The story of Russia’s collapse over these years of international warfare, revolution, and civil war makes it clear that violence was both a contributory factor to the situation, as well as its primary expression. Furthermore, the fact that the vast majority of this violence took place outside of conventional militaries, and instead in paramilitary formations of various degrees of formality, attest to the absence of any central authority. Rosenberg suggests that the Bolshevik victory in the Civil War may be partly attributable to its ability to explain the violence it partook in. "When commissars flashed their credentials and their armed Red Guards or Cheka escorts brutally carried out the party’s orders, their purpose was still contextualized as part of the higher struggle for 'land,' 'bread,' and the end of capitalism."
The German Freikorps are some the most famous examples of post-World War I paramilitarism, and perhaps also among the most misunderstood. For one, they were not the only organ of political paramilitary violence that existed in the Weimar Republic, but part of a spectrum of organizations that were organized and connected to more traditional parties and institutions to varying extents. The German experience with and of paramilitarism was neither as extensive nor as destructive as that had by some of its neighboring countries; however, it was arguably of bigger consequence for the future of Europe.
Unlike Russia or the Balkans, Germany did not experience much paramilitary violence before the end of the war in 1918. However, Germany’s defeat, its rapid demobilization and a revolution that immediately segued into a small scale civil war proved fertile ground for the development of paramilitarism. Alongside these factors, there was the Versailles restrictions on the size of the German military, which meant that there was a reservoir of people with military interests and training, many of who found their way into paramilitary groups.

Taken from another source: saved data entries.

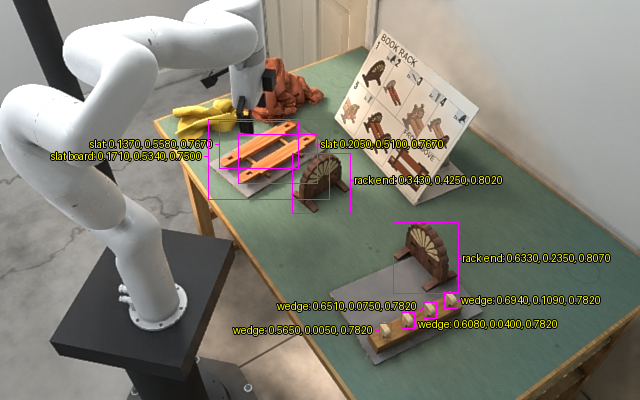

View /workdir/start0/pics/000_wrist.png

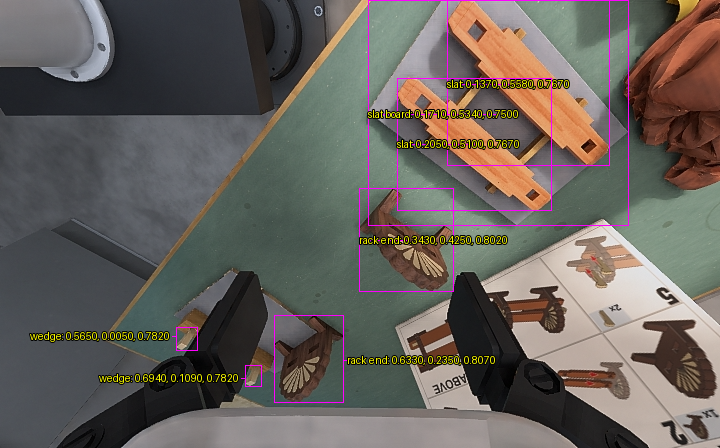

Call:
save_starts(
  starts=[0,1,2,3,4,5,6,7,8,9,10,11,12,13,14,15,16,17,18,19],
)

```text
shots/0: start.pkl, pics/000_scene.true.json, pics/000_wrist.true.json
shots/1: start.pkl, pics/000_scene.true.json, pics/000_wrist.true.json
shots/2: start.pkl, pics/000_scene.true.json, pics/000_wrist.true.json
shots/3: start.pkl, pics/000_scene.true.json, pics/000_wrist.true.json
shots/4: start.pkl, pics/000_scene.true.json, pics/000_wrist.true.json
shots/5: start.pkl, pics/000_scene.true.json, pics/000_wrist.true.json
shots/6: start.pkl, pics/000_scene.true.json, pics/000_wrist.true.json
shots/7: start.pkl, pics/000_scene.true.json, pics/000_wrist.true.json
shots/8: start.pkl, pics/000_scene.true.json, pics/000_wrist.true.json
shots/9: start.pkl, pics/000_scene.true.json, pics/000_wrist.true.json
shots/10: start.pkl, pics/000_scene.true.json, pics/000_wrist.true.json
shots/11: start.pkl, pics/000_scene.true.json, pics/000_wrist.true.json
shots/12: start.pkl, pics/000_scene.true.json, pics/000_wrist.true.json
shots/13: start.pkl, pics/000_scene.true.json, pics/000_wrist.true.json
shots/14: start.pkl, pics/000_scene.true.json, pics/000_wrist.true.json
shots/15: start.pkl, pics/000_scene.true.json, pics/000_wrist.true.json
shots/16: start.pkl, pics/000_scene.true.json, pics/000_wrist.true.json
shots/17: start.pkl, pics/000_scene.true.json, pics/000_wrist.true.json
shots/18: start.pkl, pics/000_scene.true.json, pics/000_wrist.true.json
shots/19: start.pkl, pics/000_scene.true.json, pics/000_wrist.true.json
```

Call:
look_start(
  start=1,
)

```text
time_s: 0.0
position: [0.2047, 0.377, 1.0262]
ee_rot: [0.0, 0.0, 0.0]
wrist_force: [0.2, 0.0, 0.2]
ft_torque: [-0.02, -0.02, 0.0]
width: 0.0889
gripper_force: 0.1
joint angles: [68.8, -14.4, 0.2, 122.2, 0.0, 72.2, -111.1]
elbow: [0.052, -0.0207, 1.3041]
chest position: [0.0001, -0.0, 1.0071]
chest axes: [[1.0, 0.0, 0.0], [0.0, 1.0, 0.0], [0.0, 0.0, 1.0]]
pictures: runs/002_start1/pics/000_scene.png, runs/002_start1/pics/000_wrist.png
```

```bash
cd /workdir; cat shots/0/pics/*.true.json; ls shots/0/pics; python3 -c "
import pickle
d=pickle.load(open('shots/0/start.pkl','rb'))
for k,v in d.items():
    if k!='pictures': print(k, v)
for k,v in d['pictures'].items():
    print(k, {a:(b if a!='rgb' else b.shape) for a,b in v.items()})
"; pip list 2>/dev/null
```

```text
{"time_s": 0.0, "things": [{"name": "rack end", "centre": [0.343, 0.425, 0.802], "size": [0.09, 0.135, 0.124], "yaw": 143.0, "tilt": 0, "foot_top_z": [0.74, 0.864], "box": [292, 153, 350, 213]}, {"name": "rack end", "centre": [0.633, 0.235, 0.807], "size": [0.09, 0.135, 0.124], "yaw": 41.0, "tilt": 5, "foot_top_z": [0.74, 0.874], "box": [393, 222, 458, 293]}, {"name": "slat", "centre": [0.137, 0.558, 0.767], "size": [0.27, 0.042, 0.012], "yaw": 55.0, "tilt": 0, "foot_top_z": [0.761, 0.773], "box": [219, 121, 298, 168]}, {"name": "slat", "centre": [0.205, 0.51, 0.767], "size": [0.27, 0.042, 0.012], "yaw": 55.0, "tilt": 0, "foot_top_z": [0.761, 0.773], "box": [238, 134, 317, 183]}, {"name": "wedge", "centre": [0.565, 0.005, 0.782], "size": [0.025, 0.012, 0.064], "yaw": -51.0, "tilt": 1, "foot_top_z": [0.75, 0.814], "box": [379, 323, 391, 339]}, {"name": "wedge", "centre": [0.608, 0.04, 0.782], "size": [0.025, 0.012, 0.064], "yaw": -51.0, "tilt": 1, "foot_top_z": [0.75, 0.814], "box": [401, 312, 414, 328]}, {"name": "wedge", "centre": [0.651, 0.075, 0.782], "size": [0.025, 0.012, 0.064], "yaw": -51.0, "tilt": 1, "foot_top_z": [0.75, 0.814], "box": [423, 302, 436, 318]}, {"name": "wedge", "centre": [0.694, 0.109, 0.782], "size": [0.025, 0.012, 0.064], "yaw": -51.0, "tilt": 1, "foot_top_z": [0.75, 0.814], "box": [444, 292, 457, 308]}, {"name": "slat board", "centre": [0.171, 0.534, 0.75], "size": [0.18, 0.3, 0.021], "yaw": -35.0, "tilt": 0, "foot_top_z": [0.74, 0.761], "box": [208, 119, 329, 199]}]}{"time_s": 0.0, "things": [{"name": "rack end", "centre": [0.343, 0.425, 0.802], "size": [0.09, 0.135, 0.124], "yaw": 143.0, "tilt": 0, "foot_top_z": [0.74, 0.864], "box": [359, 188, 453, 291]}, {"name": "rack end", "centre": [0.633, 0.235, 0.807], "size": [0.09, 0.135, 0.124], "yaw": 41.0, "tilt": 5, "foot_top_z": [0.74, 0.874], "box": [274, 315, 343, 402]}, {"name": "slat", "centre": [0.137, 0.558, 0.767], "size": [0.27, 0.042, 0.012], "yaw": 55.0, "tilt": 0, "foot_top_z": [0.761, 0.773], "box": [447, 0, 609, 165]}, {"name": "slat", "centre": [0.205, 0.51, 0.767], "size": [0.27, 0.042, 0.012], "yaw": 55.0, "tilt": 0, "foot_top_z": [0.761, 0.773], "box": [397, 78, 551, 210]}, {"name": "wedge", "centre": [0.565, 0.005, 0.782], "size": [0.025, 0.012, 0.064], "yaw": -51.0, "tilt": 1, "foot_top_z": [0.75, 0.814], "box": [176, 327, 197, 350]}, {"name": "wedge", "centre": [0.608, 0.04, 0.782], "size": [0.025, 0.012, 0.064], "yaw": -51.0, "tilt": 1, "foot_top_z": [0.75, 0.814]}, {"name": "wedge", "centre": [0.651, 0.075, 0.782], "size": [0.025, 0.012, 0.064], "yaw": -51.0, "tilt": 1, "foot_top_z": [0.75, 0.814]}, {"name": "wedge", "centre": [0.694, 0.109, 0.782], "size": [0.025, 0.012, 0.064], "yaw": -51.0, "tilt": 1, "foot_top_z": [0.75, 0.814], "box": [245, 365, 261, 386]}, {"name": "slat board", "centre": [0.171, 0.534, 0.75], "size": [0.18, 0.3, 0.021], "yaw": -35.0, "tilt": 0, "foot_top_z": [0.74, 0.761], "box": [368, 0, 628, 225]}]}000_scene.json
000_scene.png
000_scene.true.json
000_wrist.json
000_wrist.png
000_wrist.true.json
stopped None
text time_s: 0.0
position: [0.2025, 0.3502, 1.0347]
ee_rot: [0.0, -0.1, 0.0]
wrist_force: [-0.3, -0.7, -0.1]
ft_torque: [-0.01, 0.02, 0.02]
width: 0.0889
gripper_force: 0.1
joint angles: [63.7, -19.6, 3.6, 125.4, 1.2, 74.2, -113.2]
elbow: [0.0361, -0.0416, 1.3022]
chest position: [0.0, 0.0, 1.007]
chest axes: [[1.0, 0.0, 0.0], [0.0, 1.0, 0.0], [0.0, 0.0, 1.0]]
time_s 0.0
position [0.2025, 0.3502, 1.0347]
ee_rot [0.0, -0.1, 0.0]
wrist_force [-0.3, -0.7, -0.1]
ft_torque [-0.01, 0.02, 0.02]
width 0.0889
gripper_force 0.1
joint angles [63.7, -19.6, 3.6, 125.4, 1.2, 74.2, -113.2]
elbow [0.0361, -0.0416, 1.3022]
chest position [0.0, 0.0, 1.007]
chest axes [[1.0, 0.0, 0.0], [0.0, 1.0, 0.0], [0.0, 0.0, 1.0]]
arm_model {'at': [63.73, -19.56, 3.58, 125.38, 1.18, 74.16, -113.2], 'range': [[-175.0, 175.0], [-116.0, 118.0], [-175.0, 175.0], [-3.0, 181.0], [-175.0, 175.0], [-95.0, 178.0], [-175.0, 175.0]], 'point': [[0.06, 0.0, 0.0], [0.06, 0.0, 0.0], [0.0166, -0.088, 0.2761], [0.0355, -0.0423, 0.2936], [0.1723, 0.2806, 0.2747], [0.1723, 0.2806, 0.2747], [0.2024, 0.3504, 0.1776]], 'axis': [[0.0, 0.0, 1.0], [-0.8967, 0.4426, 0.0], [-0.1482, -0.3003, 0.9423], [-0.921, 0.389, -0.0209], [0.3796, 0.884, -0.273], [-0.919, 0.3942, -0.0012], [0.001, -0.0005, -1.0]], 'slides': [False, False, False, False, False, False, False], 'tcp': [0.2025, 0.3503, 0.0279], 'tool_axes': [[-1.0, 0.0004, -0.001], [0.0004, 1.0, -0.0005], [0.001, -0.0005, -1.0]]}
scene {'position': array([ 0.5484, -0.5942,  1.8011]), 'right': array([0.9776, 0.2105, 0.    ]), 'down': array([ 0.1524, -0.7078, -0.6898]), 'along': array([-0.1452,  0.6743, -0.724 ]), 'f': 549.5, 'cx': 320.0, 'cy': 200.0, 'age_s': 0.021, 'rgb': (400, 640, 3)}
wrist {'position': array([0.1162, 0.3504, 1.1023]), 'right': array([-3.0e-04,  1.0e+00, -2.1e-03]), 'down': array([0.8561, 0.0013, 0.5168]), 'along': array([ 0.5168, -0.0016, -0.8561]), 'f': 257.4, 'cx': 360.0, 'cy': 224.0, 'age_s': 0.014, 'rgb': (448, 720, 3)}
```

The fight for power in Weimar Germany took place on many fronts - at the ballot box, in parliament, but also as a paramilitary struggle in the streets. When a new republic was declared in November 1918 by Socialist Philip Scheidemann (1865-1939), it was followed by a similar announcement by the Communist Karl Liebknecht (1871-1919) two hours later. Street battles raged over the next several months and continued sporadically throughout the following years. These street battles roused several categories of paramilitaries, including the Freikorps, Einwohnerwehren (Home Guards), and the Combat Leagues that were associated with political parties, such as the Reichbanner Schwarz-Rot-Gold (Socialists), the Rote Front (Communists), the Stahlhelm (Conservatives), and the Sturmabteilung (Nazis).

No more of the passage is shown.